I'm a senior who's graduating in a week, and I took the MCATs twice so far.

First score was a 31, with VR of 9

Second score was a 33, all three sections over 10

For the second score, PS stayed the same, and VR and BS increased by one point each.

I had about a year and half between the two tests.

I know that my overall score increased, and that no section dropped for the second score compared to the first so that's good.

However, I have two concerns:

1. that 31 and 33 are not much different and ADCOMs won't really see those two scores differently, which just means I wasted all my time and resources to study for that second MCAT.

2. that ADCOM will think that though I had two chances to take the MCATS, my score only increased by 2 points, and that would negatively affect me? (e.g. they would think I'm not as competitive as others who got a 33 first try, or even 32 on their first try)

I guess the most important thing I'm worried about is, if this situation that I'm in would ever be reflected negatively to med schools. I keep thinking, if I had gotten just one more point, and gotten a 34, that would definitely be seen as "significant improvement" of +3 points..

I'd really appreciate someone's opinion!
 
Going from a 30-> 32 is the equivalent from going from ~75.3 percentile to the 88.9 percentile. This is a big deal. Your increase essentially took you from being better than 3 out of 4 students, to being better than 9 out of 10. Another point would only take you to the 91.9 percentile which is a much smaller increase.
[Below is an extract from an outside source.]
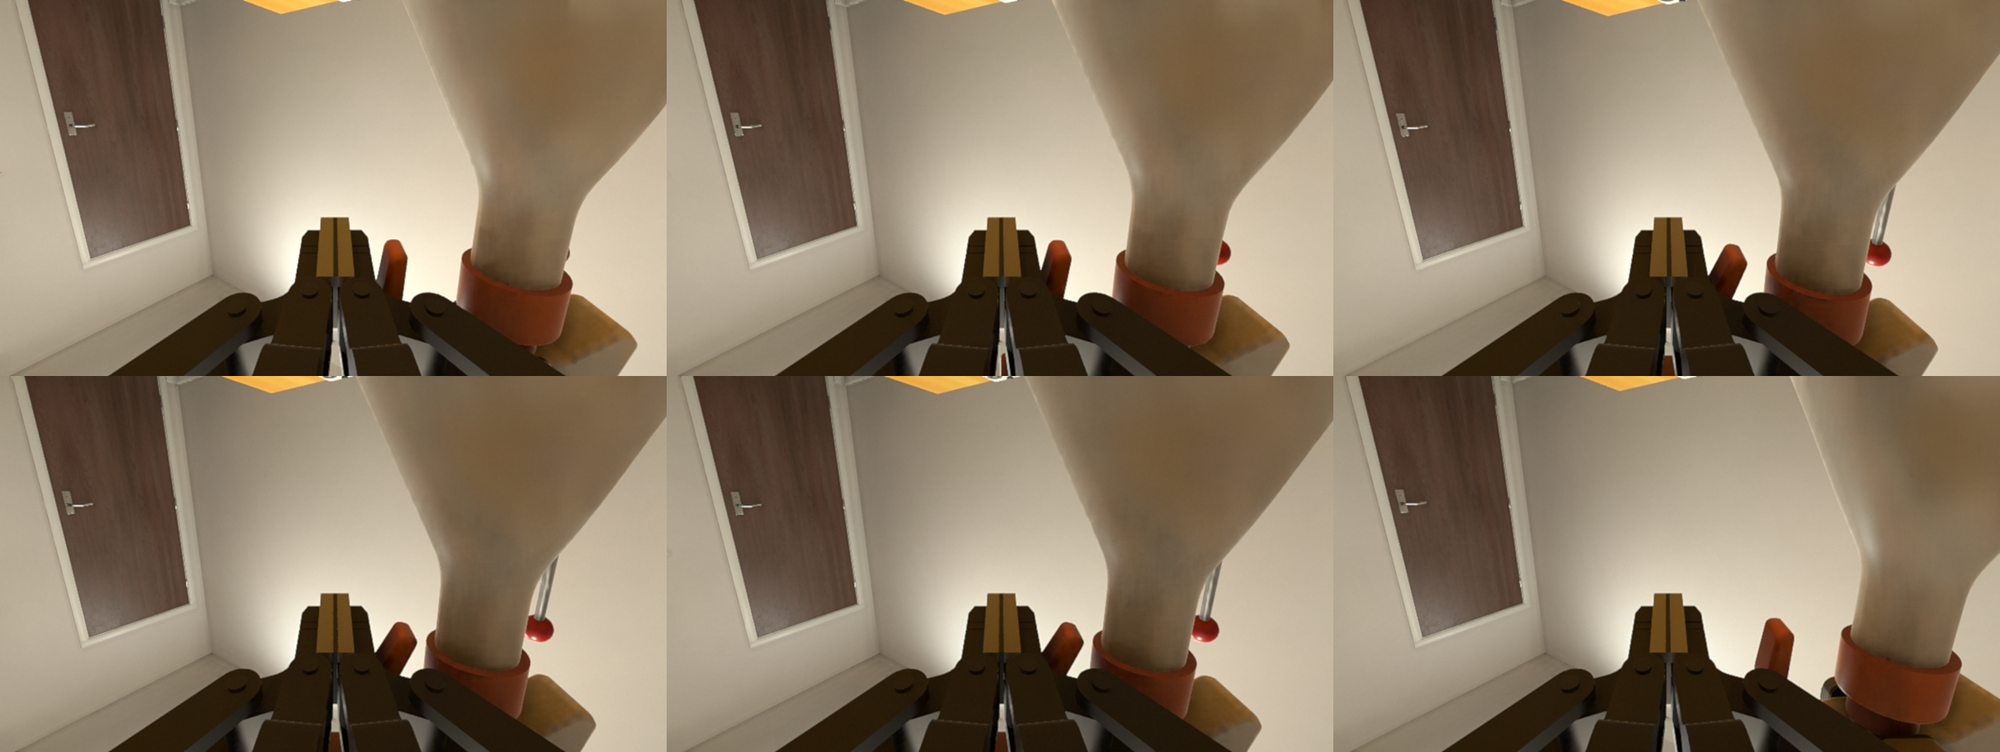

Data from 2008 AAMC https://www.aamc.org/students/download/85332/data
 
Don't try to measure your progress in terms of how much you increased. It's more meaningful what your score is than how much you increased it. Is your latest score where you want it for you to be competitive at the schools you're interested in? If yes, no problem.

Going from a 30-> 32 is the equivalent from going from ~75.3 percentile to the 88.9 percentile. This is a big deal. Your increase essentially took you from being better than 3 out of 4 students, to being better than 9 out of 10. Another point would only take you to the 91.9 percentile which is a much smaller increase.

Data from 2008 AAMC https://www.aamc.org/students/download/85332/data
Percentiles alone aren't meaningful enough. A couple percent increase from mid-90's to high-90's percentile is small, but may take an applicant from below average for students at a particular school to above average, changing their qualification considerably in the context of that particular school.

Also, might as well use the latest data:

https://www.aamc.org/students/download/320554/data/combined12.pdf.pdf
 
You will be a more competitive candidate with that 33 than you would have been with the 31. This is all that matters. Would you have been even better off if you had gotten a 35 or 36? Sure. But you didn't. So no going back! Stop wondering what "could have been".

Survivor DO
 
You went from a slightly below average score for matriculants to an average score for matriculants. Your VR also broke the 10 threshold, which is also a big deal. Just because it was a 2 point increase doesn't mean it wasn't significant.